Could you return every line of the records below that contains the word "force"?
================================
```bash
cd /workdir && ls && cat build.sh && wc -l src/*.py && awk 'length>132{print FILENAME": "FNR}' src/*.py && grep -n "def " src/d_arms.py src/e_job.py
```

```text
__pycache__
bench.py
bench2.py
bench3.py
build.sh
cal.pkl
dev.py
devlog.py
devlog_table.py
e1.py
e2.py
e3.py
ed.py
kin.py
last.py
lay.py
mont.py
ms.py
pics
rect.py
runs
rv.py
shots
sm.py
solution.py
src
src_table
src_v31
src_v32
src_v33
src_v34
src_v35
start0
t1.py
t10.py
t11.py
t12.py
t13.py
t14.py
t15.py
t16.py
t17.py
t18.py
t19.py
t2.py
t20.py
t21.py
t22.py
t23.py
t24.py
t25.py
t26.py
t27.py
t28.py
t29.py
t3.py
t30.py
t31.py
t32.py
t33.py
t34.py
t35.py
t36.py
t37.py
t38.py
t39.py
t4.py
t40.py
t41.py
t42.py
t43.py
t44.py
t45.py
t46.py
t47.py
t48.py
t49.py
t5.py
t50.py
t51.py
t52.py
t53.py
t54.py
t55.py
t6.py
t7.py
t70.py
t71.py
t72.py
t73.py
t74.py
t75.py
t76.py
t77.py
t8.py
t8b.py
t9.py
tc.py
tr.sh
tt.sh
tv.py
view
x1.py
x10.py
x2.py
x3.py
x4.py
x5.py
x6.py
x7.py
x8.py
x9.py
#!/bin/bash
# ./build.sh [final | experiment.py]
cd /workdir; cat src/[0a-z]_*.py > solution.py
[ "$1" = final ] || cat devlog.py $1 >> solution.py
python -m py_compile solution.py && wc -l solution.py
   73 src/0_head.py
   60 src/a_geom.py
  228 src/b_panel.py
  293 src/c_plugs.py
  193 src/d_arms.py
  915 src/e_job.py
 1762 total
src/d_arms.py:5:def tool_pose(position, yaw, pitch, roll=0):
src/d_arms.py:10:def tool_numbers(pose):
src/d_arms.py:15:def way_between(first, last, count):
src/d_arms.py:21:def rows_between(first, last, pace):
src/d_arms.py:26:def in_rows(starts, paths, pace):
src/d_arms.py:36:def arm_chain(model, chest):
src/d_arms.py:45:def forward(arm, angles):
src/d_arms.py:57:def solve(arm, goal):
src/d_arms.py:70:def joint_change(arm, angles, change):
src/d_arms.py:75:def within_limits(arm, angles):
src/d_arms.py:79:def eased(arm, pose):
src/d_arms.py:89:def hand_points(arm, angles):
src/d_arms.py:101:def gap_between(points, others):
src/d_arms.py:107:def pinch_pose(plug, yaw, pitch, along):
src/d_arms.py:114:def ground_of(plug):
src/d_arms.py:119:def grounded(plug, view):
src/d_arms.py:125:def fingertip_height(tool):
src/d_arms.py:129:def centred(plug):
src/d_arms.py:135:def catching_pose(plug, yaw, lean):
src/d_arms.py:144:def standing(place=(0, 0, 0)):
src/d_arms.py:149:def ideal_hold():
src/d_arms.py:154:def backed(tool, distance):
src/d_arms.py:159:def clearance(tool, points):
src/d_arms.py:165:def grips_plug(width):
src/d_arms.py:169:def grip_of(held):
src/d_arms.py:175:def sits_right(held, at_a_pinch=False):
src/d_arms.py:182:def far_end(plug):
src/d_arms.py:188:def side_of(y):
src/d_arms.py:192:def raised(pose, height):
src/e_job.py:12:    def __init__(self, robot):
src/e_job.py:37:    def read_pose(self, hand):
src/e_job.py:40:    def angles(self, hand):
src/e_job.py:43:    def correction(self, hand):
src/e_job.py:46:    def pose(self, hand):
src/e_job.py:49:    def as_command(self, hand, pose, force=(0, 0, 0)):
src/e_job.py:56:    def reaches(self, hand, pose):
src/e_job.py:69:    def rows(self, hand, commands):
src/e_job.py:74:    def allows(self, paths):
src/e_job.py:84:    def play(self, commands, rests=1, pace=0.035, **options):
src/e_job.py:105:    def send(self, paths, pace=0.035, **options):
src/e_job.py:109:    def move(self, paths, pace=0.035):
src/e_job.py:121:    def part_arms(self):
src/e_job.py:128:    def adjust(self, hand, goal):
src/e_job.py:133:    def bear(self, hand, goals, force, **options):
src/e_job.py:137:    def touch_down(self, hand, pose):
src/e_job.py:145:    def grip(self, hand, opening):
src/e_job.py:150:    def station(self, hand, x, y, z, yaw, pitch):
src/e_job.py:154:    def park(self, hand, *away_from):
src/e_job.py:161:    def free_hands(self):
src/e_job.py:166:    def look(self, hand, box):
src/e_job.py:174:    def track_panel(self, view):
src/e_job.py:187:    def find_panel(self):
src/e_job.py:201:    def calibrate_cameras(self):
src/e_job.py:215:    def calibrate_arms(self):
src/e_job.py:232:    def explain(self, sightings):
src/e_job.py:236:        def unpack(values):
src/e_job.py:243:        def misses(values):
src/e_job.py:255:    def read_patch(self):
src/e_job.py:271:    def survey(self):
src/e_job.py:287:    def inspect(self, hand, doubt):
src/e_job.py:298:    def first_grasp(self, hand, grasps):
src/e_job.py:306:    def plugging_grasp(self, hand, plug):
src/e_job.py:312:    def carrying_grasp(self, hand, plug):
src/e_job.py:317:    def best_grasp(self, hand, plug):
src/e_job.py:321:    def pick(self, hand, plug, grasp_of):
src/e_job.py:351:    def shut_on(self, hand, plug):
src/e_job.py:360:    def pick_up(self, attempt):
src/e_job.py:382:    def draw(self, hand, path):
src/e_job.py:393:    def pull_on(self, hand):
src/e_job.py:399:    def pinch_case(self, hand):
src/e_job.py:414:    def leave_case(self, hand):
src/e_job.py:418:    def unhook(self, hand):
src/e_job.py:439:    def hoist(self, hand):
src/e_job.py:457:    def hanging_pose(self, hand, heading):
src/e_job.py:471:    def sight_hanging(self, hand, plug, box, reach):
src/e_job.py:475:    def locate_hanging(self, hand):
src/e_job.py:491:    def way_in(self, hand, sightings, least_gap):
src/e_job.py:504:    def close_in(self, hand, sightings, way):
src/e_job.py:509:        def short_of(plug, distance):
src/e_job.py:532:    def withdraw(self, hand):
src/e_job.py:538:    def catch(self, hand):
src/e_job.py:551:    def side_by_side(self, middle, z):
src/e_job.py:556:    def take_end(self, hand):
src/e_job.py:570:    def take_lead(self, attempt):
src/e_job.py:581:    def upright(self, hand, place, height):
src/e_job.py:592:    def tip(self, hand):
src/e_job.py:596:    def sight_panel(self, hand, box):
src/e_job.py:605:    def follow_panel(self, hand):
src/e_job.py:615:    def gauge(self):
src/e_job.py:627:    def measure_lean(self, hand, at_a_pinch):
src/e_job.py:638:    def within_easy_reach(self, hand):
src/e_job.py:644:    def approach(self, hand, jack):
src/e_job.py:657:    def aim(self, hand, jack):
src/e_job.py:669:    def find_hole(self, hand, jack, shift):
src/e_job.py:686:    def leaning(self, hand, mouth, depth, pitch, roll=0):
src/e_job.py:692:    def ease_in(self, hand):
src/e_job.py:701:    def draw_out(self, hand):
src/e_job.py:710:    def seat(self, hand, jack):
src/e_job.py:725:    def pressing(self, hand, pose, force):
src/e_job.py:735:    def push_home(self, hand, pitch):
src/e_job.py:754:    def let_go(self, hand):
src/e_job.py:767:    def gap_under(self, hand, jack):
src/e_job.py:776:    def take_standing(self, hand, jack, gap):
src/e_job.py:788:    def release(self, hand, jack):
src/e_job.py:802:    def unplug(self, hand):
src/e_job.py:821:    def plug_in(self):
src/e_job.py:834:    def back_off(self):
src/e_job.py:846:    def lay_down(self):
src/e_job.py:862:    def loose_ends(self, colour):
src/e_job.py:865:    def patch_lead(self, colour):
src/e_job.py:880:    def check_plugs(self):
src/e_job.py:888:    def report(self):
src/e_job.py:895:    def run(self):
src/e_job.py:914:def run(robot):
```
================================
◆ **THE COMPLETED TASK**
src/e_job.py:49:    def as_command(self, hand, pose, force=(0, 0, 0)):
src/e_job.py:133:    def bear(self, hand, goals, force, **options):
src/e_job.py:725:    def pressing(self, hand, pose, force):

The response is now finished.